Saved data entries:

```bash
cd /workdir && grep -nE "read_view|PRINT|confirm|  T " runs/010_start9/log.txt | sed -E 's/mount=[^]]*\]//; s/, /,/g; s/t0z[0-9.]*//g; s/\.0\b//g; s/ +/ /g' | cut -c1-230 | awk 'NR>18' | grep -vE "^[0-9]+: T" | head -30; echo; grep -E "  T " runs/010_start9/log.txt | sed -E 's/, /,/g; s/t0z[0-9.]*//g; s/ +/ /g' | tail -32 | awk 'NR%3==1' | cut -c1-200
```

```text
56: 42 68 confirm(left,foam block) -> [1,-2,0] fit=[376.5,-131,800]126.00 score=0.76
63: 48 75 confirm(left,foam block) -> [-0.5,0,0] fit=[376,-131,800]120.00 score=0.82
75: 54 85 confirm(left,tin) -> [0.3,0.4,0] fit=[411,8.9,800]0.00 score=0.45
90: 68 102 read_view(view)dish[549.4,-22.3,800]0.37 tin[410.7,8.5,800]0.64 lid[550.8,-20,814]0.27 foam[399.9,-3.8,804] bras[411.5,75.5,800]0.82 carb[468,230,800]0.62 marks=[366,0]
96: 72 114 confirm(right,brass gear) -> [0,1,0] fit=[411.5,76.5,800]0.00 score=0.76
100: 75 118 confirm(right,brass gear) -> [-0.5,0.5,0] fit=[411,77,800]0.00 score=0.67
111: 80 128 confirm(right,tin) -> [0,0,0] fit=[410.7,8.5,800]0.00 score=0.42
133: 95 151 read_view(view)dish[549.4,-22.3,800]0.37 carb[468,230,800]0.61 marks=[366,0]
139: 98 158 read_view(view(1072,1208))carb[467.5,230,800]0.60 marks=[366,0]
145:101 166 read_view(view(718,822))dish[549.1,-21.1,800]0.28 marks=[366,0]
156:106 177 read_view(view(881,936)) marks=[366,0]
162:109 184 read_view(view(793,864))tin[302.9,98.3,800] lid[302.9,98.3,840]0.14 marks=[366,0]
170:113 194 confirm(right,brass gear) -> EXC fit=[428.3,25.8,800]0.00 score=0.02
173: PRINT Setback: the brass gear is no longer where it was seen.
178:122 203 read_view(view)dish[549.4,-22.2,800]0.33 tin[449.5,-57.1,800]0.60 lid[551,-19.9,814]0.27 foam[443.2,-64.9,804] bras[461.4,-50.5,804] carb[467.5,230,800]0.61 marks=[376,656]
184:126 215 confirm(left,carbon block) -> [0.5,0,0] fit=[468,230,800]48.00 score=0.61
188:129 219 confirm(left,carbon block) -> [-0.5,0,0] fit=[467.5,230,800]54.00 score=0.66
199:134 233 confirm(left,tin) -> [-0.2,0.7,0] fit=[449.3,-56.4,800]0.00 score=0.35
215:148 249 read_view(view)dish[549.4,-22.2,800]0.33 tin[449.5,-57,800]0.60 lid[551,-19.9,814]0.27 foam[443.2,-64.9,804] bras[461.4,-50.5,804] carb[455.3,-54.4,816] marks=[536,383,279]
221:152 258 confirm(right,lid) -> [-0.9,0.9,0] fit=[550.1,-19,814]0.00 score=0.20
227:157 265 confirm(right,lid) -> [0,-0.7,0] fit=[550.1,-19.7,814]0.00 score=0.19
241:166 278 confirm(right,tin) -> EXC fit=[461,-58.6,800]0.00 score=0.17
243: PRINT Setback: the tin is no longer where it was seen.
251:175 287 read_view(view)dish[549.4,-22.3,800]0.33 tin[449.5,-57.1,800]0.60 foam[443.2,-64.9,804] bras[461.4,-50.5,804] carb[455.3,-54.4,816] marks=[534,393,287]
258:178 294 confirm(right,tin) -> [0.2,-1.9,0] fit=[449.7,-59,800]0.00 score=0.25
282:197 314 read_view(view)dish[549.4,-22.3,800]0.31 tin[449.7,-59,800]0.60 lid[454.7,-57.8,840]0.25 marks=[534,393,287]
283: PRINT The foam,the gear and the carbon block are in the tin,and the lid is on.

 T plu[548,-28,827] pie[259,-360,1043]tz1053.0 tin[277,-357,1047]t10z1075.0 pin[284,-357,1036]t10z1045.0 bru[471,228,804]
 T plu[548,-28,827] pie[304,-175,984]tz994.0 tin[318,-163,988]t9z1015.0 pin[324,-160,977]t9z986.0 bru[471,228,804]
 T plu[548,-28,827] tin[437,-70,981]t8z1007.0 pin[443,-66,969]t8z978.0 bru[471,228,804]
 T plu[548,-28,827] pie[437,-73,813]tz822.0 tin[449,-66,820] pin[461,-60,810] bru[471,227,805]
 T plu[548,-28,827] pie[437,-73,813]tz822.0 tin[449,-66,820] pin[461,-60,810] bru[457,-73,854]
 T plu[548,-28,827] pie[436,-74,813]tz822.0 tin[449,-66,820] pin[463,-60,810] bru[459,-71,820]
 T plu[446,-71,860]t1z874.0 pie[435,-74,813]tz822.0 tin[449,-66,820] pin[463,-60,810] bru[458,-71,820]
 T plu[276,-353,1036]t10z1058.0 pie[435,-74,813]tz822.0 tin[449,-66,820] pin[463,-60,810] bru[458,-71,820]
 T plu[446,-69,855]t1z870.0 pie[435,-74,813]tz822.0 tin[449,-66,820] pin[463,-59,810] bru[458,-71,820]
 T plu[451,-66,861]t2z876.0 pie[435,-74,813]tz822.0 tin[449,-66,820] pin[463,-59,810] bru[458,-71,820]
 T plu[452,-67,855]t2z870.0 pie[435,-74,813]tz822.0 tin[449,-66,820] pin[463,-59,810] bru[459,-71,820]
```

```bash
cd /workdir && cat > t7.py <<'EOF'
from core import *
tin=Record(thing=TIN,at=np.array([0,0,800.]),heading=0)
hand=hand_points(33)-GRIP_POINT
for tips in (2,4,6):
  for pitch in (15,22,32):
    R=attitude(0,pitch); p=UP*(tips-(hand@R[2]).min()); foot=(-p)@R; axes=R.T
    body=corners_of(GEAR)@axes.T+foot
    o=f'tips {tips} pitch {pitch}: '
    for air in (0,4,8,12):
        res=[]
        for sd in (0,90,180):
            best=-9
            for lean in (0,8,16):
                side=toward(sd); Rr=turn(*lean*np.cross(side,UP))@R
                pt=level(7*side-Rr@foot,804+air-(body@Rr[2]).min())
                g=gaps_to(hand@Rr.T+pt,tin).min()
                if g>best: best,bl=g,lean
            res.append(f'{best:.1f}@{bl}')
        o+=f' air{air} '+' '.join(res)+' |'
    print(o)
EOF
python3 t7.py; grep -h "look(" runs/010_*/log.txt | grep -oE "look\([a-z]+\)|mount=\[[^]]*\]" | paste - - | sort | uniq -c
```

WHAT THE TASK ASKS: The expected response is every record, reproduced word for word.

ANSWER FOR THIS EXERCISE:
```bash
cd /workdir && grep -nE "read_view|PRINT|confirm|  T " runs/010_start9/log.txt | sed -E 's/mount=[^]]*\]//; s/, /,/g; s/t0z[0-9.]*//g; s/\.0\b//g; s/ +/ /g' | cut -c1-230 | awk 'NR>18' | grep -vE "^[0-9]+: T" | head -30; echo; grep -E "  T " runs/010_start9/log.txt | sed -E 's/, /,/g; s/t0z[0-9.]*//g; s/ +/ /g' | tail -32 | awk 'NR%3==1' | cut -c1-200
```

```text
56: 42 68 confirm(left,foam block) -> [1,-2,0] fit=[376.5,-131,800]126.00 score=0.76
63: 48 75 confirm(left,foam block) -> [-0.5,0,0] fit=[376,-131,800]120.00 score=0.82
75: 54 85 confirm(left,tin) -> [0.3,0.4,0] fit=[411,8.9,800]0.00 score=0.45
90: 68 102 read_view(view)dish[549.4,-22.3,800]0.37 tin[410.7,8.5,800]0.64 lid[550.8,-20,814]0.27 foam[399.9,-3.8,804] bras[411.5,75.5,800]0.82 carb[468,230,800]0.62 marks=[366,0]
96: 72 114 confirm(right,brass gear) -> [0,1,0] fit=[411.5,76.5,800]0.00 score=0.76
100: 75 118 confirm(right,brass gear) -> [-0.5,0.5,0] fit=[411,77,800]0.00 score=0.67
111: 80 128 confirm(right,tin) -> [0,0,0] fit=[410.7,8.5,800]0.00 score=0.42
133: 95 151 read_view(view)dish[549.4,-22.3,800]0.37 carb[468,230,800]0.61 marks=[366,0]
139: 98 158 read_view(view(1072,1208))carb[467.5,230,800]0.60 marks=[366,0]
145:101 166 read_view(view(718,822))dish[549.1,-21.1,800]0.28 marks=[366,0]
156:106 177 read_view(view(881,936)) marks=[366,0]
162:109 184 read_view(view(793,864))tin[302.9,98.3,800] lid[302.9,98.3,840]0.14 marks=[366,0]
170:113 194 confirm(right,brass gear) -> EXC fit=[428.3,25.8,800]0.00 score=0.02
173: PRINT Setback: the brass gear is no longer where it was seen.
178:122 203 read_view(view)dish[549.4,-22.2,800]0.33 tin[449.5,-57.1,800]0.60 lid[551,-19.9,814]0.27 foam[443.2,-64.9,804] bras[461.4,-50.5,804] carb[467.5,230,800]0.61 marks=[376,656]
184:126 215 confirm(left,carbon block) -> [0.5,0,0] fit=[468,230,800]48.00 score=0.61
188:129 219 confirm(left,carbon block) -> [-0.5,0,0] fit=[467.5,230,800]54.00 score=0.66
199:134 233 confirm(left,tin) -> [-0.2,0.7,0] fit=[449.3,-56.4,800]0.00 score=0.35
215:148 249 read_view(view)dish[549.4,-22.2,800]0.33 tin[449.5,-57,800]0.60 lid[551,-19.9,814]0.27 foam[443.2,-64.9,804] bras[461.4,-50.5,804] carb[455.3,-54.4,816] marks=[536,383,279]
221:152 258 confirm(right,lid) -> [-0.9,0.9,0] fit=[550.1,-19,814]0.00 score=0.20
227:157 265 confirm(right,lid) -> [0,-0.7,0] fit=[550.1,-19.7,814]0.00 score=0.19
241:166 278 confirm(right,tin) -> EXC fit=[461,-58.6,800]0.00 score=0.17
243: PRINT Setback: the tin is no longer where it was seen.
251:175 287 read_view(view)dish[549.4,-22.3,800]0.33 tin[449.5,-57.1,800]0.60 foam[443.2,-64.9,804] bras[461.4,-50.5,804] carb[455.3,-54.4,816] marks=[534,393,287]
258:178 294 confirm(right,tin) -> [0.2,-1.9,0] fit=[449.7,-59,800]0.00 score=0.25
282:197 314 read_view(view)dish[549.4,-22.3,800]0.31 tin[449.7,-59,800]0.60 lid[454.7,-57.8,840]0.25 marks=[534,393,287]
283: PRINT The foam,the gear and the carbon block are in the tin,and the lid is on.

 T plu[548,-28,827] pie[259,-360,1043]tz1053.0 tin[277,-357,1047]t10z1075.0 pin[284,-357,1036]t10z1045.0 bru[471,228,804]
 T plu[548,-28,827] pie[304,-175,984]tz994.0 tin[318,-163,988]t9z1015.0 pin[324,-160,977]t9z986.0 bru[471,228,804]
 T plu[548,-28,827] tin[437,-70,981]t8z1007.0 pin[443,-66,969]t8z978.0 bru[471,228,804]
 T plu[548,-28,827] pie[437,-73,813]tz822.0 tin[449,-66,820] pin[461,-60,810] bru[471,227,805]
 T plu[548,-28,827] pie[437,-73,813]tz822.0 tin[449,-66,820] pin[461,-60,810] bru[457,-73,854]
 T plu[548,-28,827] pie[436,-74,813]tz822.0 tin[449,-66,820] pin[463,-60,810] bru[459,-71,820]
 T plu[446,-71,860]t1z874.0 pie[435,-74,813]tz822.0 tin[449,-66,820] pin[463,-60,810] bru[458,-71,820]
 T plu[276,-353,1036]t10z1058.0 pie[435,-74,813]tz822.0 tin[449,-66,820] pin[463,-60,810] bru[458,-71,820]
 T plu[446,-69,855]t1z870.0 pie[435,-74,813]tz822.0 tin[449,-66,820] pin[463,-59,810] bru[458,-71,820]
 T plu[451,-66,861]t2z876.0 pie[435,-74,813]tz822.0 tin[449,-66,820] pin[463,-59,810] bru[458,-71,820]
 T plu[452,-67,855]t2z870.0 pie[435,-74,813]tz822.0 tin[449,-66,820] pin[463,-59,810] bru[459,-71,820]
```

```bash
cd /workdir && cat > t7.py <<'EOF'
from core import *
tin=Record(thing=TIN,at=np.array([0,0,800.]),heading=0)
hand=hand_points(33)-GRIP_POINT
for tips in (2,4,6):
  for pitch in (15,22,32):
    R=attitude(0,pitch); p=UP*(tips-(hand@R[2]).min()); foot=(-p)@R; axes=R.T
    body=corners_of(GEAR)@axes.T+foot
    o=f'tips {tips} pitch {pitch}: '
    for air in (0,4,8,12):
        res=[]
        for sd in (0,90,180):
            best=-9
            for lean in (0,8,16):
                side=toward(sd); Rr=turn(*lean*np.cross(side,UP))@R
                pt=level(7*side-Rr@foot,804+air-(body@Rr[2]).min())
                g=gaps_to(hand@Rr.T+pt,tin).min()
                if g>best: best,bl=g,lean
            res.append(f'{best:.1f}@{bl}')
        o+=f' air{air} '+' '.join(res)+' |'
    print(o)
EOF
python3 t7.py; grep -h "look(" runs/010_*/log.txt | grep -oE "look\([a-z]+\)|mount=\[[^]]*\]" | paste - - | sort | uniq -c
```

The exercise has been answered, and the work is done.